A vacina ainda precisa de testes adicionais antes de poder ser usada pelo público. Um estudo maior de Fase 2 está planejado para avaliar as respostas imunológicas em um grupo mais amplo e diversificado de participantes e confirmar a capacidade da vacina de produzir uma proteção forte e ampla.

Prepare-se para futuras ameaças de pandemia

Os cientistas dizem que continua a haver uma necessidade urgente de uma proteção vacinal mais ampla, uma vez que muitos vírus potencialmente perigosos continuam a circular entre os animais em todo o mundo.

O investigador principal do ensaio, Professor Saul Faust, da Universidade de Southampton, disse: “Vírus como a gripe, o coronavírus e o Ébola estão em constante evolução e podem ser mal adaptados quando as vacinas são lançadas – e os atuais sistemas de vacinas ‘reativas’ terão dificuldade em acompanhar o ritmo”.

Ele acrescentou: “Esta nova vacina universal é preparada para o futuro.
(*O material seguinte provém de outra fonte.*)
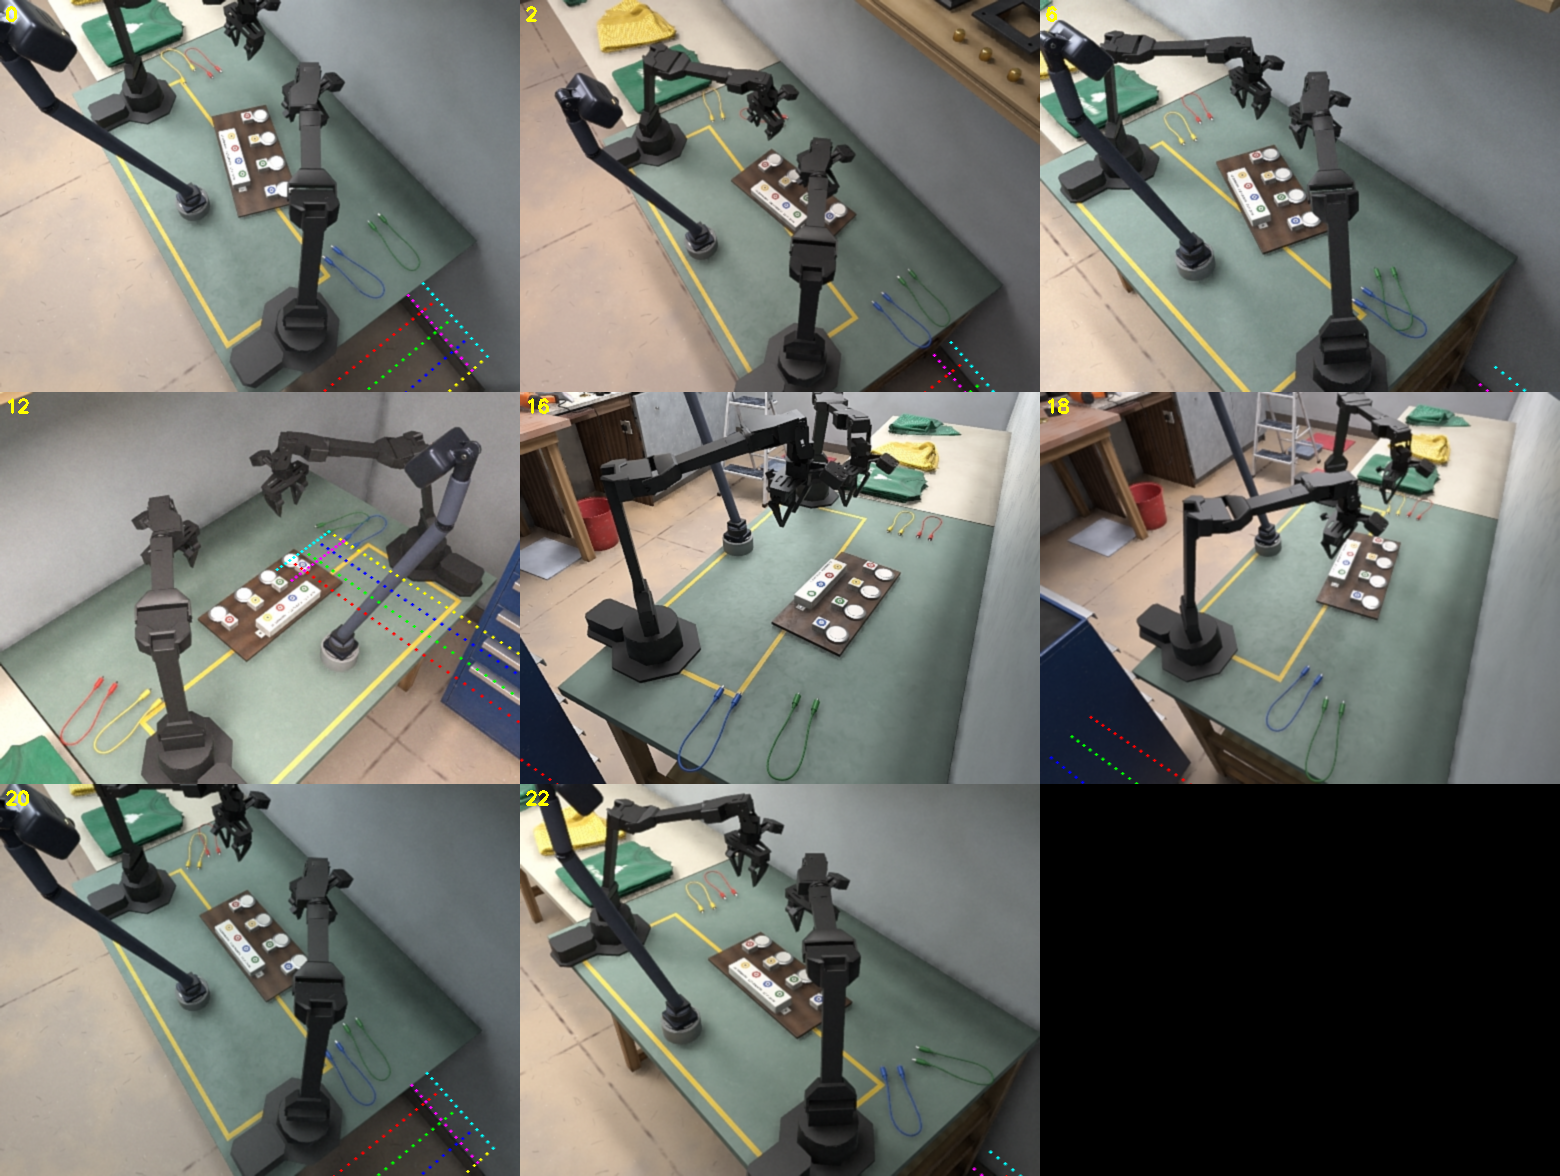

Não só podem proteger contra múltiplas variantes simultaneamente, mas também têm o potencial de proteger contra vírus relacionados que ainda não surgiram e se espalharam aos humanos.

“Se conseguirmos desenvolver e avançar clinicamente esta nova vacina antes que o vírus se espalhe, poderemos salvar milhões de vidas, evitar confinamentos e proteger a economia.”

A professora Marianne Knight, Diretora de Ciências de Infraestrutura do NIHR, descreveu os resultados como um desenvolvimento importante.

“Este ensaio de ‘superantígenos’ projetados por IA foi um enorme sucesso e marca um salto crítico em nossa capacidade de fornecer proteção ampla e duradoura contra o vírus”.

Ela acrescentou: “Este marco só foi alcançado através da colaboração entre o setor das ciências da vida e a nossa infraestrutura NIHR de classe mundial em Cambridge e Southampton, cujas instalações de investigação clínica fornecem o conhecimento vital e o ambiente necessário para acelerar esta inovação com segurança e trazê-la um passo gigante mais perto dos pacientes”.

Os investigadores observam que o SARS-CoV-2 e outros coronavírus Sarbeco continuam a ser um problema de saúde pública. Entretanto, muitos outros vírus continuam a circular nos animais e têm potencial para chegar aos seres humanos, embora seja impossível prever qual vírus surgirá a seguir ou quando.

O projeto é financiado principalmente pela Innovate UK.

DIOSynVax, abreviação de Digital Immuno-Optimized Synthetic Vaccine, foi fundada em 2017 como um spin-out da Universidade de Cambridge e é apoiada pela Cambridge Enterprise, o braço de comercialização da Universidade.

O pipeline de desenvolvimento de vacinas da empresa também inclui vacinas candidatas contra a gripe sazonal, ameaças de gripe pandémica, vírus da febre hemorrágica e coronavírus, incluindo o SARS-CoV-2.

Jonathan Heeney é professor de patologia comparativa e membro do Darwin College da Universidade de Cambridge.